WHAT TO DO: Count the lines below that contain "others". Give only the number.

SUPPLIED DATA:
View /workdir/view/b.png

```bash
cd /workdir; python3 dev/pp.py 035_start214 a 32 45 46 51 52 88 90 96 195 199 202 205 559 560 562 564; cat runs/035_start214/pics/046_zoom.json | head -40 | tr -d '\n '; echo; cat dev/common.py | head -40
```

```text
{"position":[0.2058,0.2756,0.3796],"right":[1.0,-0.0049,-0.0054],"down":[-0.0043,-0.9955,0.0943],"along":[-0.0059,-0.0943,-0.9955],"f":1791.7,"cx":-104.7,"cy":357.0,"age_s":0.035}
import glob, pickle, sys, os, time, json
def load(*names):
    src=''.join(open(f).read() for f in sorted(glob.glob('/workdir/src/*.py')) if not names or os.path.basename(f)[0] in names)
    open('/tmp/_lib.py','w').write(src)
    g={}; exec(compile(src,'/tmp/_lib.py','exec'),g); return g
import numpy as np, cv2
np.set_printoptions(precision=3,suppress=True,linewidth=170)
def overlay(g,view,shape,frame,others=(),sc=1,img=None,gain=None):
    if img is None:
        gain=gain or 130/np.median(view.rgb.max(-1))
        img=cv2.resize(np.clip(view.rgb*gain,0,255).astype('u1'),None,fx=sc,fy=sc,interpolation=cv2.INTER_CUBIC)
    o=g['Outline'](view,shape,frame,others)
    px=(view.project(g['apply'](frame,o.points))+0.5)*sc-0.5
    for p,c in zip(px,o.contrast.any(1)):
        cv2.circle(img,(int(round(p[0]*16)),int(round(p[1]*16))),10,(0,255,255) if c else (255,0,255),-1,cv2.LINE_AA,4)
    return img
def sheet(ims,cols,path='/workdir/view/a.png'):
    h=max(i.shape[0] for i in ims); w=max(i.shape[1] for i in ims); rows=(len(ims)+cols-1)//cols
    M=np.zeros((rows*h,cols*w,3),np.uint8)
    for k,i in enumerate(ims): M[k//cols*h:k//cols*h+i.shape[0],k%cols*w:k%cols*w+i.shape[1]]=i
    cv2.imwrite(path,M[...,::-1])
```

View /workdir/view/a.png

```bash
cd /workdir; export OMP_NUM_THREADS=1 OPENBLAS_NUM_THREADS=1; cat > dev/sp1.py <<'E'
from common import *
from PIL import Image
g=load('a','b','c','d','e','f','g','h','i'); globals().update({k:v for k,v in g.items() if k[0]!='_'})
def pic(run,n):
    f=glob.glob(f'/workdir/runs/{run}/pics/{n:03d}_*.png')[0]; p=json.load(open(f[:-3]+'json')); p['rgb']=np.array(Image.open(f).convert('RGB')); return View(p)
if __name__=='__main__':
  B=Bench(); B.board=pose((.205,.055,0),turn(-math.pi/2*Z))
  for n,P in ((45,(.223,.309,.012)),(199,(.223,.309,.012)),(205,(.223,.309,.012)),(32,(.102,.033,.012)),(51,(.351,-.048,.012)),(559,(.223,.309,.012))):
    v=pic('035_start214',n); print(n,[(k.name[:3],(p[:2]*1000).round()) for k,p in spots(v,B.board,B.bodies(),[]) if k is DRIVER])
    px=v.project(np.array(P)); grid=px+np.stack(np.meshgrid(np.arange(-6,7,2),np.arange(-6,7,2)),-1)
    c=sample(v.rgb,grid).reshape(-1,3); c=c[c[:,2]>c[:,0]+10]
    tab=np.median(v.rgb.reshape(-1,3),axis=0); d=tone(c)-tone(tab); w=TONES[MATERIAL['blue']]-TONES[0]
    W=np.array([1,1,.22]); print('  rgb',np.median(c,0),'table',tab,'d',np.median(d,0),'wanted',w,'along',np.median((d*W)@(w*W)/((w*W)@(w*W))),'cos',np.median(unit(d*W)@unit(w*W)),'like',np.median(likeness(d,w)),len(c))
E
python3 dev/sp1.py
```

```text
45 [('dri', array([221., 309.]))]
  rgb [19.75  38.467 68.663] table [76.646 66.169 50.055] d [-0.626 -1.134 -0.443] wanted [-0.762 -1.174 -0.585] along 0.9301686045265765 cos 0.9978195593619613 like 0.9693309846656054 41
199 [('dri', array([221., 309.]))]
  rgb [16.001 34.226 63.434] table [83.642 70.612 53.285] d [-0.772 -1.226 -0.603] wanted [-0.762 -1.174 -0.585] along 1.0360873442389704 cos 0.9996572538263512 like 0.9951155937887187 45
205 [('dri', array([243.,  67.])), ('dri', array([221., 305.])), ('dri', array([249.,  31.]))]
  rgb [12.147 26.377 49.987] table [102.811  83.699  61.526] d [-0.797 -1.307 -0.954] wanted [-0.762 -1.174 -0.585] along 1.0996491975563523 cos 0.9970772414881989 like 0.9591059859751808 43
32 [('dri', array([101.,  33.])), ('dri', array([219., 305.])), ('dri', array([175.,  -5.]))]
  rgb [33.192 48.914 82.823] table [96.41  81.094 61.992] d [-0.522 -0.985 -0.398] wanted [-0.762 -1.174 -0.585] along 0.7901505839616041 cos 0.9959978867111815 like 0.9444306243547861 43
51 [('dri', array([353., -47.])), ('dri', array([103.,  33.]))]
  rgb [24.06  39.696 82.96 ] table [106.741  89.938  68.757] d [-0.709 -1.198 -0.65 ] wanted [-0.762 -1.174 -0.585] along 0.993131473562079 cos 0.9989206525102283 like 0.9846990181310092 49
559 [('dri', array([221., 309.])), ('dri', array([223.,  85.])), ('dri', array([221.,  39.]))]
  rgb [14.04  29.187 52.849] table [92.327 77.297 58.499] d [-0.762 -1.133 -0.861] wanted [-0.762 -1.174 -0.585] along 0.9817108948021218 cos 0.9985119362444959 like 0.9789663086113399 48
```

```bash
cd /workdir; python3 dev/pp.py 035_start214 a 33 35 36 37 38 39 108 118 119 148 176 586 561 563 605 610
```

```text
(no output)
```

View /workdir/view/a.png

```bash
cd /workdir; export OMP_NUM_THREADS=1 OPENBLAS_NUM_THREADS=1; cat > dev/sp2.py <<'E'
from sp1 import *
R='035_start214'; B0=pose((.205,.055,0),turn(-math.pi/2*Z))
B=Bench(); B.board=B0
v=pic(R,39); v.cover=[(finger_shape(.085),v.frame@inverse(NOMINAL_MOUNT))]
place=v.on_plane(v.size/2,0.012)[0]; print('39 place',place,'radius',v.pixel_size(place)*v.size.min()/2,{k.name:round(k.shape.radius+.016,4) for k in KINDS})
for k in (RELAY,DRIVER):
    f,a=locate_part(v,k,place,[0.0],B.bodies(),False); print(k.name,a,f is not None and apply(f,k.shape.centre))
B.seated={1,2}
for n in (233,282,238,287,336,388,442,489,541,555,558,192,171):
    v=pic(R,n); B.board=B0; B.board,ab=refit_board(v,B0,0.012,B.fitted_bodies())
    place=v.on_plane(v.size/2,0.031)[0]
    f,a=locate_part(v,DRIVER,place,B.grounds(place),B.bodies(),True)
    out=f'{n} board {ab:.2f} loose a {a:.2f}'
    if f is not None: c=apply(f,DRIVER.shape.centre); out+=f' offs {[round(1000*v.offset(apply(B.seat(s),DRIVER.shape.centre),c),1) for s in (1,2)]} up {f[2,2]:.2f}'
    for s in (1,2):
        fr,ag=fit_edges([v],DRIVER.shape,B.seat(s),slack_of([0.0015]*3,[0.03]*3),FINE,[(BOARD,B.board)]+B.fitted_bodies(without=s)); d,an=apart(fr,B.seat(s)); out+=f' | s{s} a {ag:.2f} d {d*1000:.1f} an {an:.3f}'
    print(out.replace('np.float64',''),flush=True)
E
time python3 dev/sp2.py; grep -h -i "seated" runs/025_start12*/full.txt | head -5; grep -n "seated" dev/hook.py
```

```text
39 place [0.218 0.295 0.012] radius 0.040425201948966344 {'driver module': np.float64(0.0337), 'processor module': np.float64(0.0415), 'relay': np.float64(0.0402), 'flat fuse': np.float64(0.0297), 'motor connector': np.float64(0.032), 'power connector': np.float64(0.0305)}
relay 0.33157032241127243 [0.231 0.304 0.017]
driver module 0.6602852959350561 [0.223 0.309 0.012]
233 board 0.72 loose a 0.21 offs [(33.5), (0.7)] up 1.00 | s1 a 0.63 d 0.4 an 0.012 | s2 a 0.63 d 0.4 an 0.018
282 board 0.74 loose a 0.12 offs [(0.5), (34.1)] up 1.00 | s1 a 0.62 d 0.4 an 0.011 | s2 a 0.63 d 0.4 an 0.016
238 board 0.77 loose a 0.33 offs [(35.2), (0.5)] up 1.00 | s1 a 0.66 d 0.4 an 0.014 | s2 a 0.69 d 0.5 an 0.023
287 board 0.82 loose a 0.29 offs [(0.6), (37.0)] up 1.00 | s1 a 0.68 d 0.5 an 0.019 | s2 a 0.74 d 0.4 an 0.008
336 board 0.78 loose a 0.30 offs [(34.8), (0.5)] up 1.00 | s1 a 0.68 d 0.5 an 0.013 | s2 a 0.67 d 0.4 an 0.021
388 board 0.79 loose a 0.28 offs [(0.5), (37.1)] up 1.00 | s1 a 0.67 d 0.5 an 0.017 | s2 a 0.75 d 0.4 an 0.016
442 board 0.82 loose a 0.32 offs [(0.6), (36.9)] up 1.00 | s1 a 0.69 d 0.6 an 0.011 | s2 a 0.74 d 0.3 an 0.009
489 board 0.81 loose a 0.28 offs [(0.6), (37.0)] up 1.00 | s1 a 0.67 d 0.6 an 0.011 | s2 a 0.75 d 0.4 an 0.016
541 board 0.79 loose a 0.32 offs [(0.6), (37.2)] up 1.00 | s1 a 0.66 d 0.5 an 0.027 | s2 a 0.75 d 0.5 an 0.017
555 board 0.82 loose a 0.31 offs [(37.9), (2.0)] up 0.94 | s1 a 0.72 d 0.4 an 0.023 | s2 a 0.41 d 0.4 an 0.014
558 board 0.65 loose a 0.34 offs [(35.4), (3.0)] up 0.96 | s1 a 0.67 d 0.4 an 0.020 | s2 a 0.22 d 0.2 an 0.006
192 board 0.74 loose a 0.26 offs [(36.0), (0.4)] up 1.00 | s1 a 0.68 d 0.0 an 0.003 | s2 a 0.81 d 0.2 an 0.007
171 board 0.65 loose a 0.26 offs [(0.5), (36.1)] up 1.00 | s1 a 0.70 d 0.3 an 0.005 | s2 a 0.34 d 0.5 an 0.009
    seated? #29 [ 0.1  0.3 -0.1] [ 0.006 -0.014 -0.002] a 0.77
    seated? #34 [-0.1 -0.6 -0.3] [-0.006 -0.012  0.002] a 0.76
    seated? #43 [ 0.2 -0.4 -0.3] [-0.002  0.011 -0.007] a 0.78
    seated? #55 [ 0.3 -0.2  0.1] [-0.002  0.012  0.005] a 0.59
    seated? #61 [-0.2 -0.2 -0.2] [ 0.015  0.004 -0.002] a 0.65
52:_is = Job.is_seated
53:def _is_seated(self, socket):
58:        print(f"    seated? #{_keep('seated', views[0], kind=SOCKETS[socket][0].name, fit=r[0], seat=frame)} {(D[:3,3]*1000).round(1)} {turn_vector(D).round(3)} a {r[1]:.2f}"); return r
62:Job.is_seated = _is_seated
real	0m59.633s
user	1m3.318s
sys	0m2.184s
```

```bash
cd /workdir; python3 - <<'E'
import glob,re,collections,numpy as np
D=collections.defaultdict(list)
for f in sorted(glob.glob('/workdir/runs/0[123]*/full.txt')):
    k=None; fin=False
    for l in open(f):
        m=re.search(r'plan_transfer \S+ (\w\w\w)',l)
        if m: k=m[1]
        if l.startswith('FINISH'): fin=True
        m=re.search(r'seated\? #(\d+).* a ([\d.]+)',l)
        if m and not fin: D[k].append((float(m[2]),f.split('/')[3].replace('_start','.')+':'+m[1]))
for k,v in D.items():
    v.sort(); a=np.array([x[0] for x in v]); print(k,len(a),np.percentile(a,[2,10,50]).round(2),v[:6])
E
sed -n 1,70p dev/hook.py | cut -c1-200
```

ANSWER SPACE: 2